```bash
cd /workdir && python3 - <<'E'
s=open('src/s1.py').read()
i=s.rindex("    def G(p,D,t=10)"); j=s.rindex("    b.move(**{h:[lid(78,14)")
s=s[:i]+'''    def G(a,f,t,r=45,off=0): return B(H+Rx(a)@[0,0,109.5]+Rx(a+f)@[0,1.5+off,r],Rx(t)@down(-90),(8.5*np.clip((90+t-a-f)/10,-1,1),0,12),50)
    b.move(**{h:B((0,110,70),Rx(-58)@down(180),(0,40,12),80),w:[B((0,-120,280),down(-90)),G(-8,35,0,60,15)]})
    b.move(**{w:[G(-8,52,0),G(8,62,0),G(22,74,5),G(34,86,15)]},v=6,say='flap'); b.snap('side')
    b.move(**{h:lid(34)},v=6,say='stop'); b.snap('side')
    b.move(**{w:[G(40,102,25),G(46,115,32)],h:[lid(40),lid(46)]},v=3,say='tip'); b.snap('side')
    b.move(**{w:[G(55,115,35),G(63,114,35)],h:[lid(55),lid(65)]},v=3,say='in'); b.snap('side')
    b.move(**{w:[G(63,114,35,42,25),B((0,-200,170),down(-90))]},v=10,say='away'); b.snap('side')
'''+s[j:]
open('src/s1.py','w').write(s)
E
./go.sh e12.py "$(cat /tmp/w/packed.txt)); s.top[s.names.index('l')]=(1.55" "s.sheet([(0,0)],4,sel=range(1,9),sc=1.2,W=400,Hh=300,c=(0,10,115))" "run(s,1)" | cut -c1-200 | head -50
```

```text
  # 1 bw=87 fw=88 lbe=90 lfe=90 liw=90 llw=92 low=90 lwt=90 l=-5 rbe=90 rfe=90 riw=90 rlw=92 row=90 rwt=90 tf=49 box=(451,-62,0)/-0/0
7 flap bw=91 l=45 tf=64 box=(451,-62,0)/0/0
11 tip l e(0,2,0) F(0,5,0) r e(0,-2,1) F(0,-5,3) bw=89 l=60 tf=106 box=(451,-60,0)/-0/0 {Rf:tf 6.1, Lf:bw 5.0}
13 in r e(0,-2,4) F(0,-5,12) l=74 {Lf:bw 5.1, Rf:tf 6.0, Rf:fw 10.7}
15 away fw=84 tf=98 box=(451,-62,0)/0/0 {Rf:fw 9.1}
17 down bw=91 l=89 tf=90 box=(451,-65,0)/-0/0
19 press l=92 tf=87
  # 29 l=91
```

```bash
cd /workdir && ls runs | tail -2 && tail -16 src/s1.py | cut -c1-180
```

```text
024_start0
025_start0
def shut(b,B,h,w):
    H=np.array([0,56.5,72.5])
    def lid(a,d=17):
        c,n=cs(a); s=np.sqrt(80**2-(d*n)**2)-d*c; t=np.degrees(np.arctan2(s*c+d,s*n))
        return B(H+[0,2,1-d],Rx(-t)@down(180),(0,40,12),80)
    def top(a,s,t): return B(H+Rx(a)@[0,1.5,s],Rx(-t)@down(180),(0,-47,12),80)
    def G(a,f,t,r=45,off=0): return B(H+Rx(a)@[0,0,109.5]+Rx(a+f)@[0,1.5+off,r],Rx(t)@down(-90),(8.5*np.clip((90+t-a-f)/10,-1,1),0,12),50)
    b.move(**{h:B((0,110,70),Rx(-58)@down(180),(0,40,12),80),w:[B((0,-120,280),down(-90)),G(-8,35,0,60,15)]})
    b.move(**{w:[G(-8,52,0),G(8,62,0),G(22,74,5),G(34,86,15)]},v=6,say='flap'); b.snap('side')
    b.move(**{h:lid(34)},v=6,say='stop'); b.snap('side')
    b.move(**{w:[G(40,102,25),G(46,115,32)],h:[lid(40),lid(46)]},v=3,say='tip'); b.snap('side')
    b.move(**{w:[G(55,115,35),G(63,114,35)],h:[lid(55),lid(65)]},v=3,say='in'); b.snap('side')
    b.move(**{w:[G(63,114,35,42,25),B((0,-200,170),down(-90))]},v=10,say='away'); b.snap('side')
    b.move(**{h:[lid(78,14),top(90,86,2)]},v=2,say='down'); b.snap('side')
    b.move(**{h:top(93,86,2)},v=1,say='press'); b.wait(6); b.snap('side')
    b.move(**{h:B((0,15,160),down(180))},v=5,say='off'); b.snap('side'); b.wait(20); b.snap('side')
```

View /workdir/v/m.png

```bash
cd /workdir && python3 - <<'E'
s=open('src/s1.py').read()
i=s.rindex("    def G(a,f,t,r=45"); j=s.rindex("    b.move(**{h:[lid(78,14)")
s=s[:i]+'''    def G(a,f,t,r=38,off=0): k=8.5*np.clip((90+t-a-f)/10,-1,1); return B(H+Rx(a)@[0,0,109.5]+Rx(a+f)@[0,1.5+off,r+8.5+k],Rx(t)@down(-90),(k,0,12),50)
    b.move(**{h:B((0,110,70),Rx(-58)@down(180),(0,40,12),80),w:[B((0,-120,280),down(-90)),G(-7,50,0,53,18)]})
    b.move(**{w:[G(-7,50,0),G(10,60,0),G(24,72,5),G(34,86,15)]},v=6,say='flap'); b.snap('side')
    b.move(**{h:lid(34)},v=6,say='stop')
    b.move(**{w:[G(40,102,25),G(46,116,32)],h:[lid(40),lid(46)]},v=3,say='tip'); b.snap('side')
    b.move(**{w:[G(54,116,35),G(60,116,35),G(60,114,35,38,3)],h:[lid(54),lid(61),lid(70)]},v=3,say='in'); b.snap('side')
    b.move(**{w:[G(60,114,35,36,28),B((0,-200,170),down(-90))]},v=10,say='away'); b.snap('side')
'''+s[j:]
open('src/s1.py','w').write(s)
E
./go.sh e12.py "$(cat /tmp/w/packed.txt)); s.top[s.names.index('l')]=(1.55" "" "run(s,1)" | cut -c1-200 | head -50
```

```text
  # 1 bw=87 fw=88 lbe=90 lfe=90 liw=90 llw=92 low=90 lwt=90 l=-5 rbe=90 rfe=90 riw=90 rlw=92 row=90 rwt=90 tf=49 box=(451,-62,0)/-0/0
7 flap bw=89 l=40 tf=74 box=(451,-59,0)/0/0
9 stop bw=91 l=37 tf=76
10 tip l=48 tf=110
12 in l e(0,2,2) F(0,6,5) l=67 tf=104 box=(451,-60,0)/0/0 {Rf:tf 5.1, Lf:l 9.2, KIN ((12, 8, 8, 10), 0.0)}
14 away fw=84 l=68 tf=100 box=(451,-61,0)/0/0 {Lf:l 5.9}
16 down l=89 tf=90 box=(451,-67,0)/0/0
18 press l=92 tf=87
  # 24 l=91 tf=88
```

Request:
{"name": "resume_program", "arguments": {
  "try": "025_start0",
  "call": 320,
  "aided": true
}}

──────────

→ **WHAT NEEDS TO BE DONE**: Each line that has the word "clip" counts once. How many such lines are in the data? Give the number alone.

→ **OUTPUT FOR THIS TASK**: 3